My husband left the house at around 8:00 each morning and returned sometime after 7:00 in the evening.  My days consisted of breastfeeding, making coffee, changing diapers, dressing the baby, feeding the dog, doing a load of laundry, bundling the baby into her outerwear and strapping her into her stroller, walking the dog, changing the baby, re-bundling her, going to the grocery store, the bakery, the gourmet deli, the dry cleaners, and returning home for more breastfeeding and a late lunch.  After running around all morning, the baby was supposed to take a nap, but she was a light sleeper and every ring of the phone or bark of the dog would wake her so eventually I gave up on that idea, being grateful for the eight hours of sleep she granted us at night.
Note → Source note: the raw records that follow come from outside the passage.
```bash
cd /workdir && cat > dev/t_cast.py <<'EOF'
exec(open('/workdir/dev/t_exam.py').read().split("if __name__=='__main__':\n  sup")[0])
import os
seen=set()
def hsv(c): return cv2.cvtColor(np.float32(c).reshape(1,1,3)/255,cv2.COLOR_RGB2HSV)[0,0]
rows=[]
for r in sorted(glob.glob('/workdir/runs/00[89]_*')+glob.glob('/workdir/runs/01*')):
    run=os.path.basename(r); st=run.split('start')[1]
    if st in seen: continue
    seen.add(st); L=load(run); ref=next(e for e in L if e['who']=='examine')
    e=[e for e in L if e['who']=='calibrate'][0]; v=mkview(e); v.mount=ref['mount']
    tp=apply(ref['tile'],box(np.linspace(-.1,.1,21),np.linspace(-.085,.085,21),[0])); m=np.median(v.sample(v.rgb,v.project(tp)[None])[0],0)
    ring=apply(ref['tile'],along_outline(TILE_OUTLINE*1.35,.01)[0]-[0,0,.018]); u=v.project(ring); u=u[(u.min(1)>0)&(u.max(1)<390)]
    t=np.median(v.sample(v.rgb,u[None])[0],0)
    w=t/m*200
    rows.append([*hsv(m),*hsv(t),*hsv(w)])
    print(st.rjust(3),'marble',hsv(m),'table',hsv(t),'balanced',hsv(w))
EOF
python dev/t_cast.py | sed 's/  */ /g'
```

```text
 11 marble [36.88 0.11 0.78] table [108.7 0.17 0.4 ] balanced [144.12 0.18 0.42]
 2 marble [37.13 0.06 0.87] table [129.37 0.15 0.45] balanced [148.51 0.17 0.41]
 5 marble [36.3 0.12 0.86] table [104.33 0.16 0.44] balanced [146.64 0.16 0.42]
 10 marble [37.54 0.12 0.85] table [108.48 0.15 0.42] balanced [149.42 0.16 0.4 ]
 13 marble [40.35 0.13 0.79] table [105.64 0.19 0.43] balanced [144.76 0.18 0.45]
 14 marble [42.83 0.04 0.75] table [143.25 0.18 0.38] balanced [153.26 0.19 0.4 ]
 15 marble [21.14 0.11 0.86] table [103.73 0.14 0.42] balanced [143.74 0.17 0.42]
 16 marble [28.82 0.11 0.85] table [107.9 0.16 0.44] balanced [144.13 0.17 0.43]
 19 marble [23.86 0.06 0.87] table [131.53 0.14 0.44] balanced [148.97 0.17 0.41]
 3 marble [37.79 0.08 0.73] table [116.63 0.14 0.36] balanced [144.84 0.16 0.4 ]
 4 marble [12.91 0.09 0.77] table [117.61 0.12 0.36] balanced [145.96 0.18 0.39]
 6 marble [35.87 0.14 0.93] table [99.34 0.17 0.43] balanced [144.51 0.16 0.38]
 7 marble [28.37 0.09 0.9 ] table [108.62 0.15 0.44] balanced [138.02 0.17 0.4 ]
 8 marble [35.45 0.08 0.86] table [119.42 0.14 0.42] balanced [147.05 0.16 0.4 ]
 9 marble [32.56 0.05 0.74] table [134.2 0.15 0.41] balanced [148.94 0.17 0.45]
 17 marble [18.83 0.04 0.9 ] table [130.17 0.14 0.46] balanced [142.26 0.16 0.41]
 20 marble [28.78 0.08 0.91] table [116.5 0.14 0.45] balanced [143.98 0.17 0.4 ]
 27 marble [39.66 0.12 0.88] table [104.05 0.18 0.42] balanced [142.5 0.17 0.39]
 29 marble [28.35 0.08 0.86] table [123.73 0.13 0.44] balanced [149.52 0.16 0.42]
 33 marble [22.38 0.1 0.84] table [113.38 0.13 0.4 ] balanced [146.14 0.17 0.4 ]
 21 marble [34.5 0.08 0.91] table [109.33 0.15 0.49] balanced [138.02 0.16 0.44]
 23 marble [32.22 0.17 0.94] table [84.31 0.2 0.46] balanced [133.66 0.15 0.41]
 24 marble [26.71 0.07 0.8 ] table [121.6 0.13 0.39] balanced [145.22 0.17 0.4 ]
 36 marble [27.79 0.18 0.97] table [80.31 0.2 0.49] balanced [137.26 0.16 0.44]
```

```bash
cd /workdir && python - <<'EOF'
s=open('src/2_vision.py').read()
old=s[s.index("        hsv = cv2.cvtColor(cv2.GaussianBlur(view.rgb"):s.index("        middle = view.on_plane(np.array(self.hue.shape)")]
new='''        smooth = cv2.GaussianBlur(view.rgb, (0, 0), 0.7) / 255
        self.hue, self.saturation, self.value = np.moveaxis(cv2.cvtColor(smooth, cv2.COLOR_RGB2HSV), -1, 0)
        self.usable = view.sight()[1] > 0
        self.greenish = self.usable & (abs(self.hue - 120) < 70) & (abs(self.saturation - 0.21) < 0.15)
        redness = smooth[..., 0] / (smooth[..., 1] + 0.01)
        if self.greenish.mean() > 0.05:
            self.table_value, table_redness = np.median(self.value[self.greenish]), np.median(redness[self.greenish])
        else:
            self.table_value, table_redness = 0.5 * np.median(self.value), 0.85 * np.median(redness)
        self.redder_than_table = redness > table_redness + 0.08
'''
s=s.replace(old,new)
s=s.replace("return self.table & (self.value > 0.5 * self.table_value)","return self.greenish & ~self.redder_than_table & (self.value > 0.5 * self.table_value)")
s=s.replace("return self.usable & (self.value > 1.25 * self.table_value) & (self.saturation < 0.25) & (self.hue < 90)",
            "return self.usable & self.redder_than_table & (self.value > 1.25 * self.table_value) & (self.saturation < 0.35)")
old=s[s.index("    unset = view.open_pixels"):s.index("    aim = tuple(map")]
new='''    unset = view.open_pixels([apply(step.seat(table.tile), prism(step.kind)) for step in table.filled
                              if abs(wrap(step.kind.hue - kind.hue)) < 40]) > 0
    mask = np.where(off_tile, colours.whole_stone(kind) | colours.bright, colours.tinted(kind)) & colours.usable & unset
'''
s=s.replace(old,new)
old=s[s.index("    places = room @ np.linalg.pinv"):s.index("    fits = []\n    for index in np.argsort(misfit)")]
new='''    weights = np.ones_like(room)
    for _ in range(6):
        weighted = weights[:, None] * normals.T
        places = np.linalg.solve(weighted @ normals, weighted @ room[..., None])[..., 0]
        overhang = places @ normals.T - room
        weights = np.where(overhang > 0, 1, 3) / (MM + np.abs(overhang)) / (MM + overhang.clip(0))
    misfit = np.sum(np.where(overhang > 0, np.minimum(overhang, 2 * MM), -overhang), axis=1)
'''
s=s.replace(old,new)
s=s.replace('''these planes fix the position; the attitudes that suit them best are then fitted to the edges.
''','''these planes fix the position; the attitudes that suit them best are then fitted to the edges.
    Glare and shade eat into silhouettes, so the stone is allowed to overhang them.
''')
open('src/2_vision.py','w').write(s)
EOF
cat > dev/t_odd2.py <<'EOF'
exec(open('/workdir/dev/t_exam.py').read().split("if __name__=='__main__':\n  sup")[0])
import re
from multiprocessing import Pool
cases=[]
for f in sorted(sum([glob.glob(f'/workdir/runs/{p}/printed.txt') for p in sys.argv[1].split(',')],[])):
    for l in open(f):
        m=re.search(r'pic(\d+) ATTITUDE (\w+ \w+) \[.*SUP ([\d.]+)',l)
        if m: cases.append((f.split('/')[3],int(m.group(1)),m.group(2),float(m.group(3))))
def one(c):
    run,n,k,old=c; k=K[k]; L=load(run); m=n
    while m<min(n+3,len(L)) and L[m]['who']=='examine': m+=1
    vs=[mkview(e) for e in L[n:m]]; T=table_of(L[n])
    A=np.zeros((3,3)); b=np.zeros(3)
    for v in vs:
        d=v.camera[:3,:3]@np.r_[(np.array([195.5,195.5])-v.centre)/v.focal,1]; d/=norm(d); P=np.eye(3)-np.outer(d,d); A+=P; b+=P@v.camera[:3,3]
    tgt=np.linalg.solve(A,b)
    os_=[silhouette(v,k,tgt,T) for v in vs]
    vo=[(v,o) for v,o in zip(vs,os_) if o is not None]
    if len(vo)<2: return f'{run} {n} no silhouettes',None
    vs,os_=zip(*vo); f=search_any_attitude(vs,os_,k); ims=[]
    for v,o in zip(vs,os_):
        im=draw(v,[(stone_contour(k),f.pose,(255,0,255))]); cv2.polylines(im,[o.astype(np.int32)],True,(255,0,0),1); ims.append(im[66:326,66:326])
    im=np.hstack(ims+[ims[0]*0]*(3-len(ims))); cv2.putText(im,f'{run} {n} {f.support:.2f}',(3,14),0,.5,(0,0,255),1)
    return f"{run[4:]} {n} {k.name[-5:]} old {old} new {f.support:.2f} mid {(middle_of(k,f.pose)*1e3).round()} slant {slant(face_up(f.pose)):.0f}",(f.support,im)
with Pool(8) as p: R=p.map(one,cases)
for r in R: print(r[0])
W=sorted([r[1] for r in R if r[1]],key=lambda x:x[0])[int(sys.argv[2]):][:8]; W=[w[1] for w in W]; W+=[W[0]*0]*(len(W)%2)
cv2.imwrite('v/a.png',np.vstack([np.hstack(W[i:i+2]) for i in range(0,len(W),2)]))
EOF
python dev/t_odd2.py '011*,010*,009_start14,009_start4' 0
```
The lack of nap meant that the baby was often fussy in the afternoons and that meant putting her in the Snugli while I chopped vegetables and marinated the chicken.  This worked great for about four days until she got bored with the inside of the Snugli and started screaming the minute I strapped it on.  So I tried the backpack.  It was awkward to get into with the baby inside and I almost dropped her on her head.  My next brainstorm was to put her in a baby rocker on the counter top.  In between chops I would rock the chair or tickle her tummy or otherwise distract her.  In this way, I managed to prepare a nice dinner for my husband across a four or five hour time period.  

Just when I breathed a sigh of relief that all I had left was to throw everything into a saute pan and boil water for rice, invariably the phone would ring;  while I looked away for five seconds to find the phone, the dog would help himself to everything on the kitchen counter.  I knew that St. Francis was testing me, so I let the dog live.  The call that enabled the dog to clear the counters was usually my husband saying he was coming home and hoping that dinner would be ready.  I explained that his call had cost him his dinner and would he please stop at the Indian carryout and bring home some butter chicken and saag paneer and naan?

Most of my friends in those days were the nannies of neighboring children because the other mothers had the good sense to fork over their paychecks to high school graduates and foreigners so they wouldn't have to deal with the diapers and dogs and disappearing dinners.  Those mothers have no idea what they missed.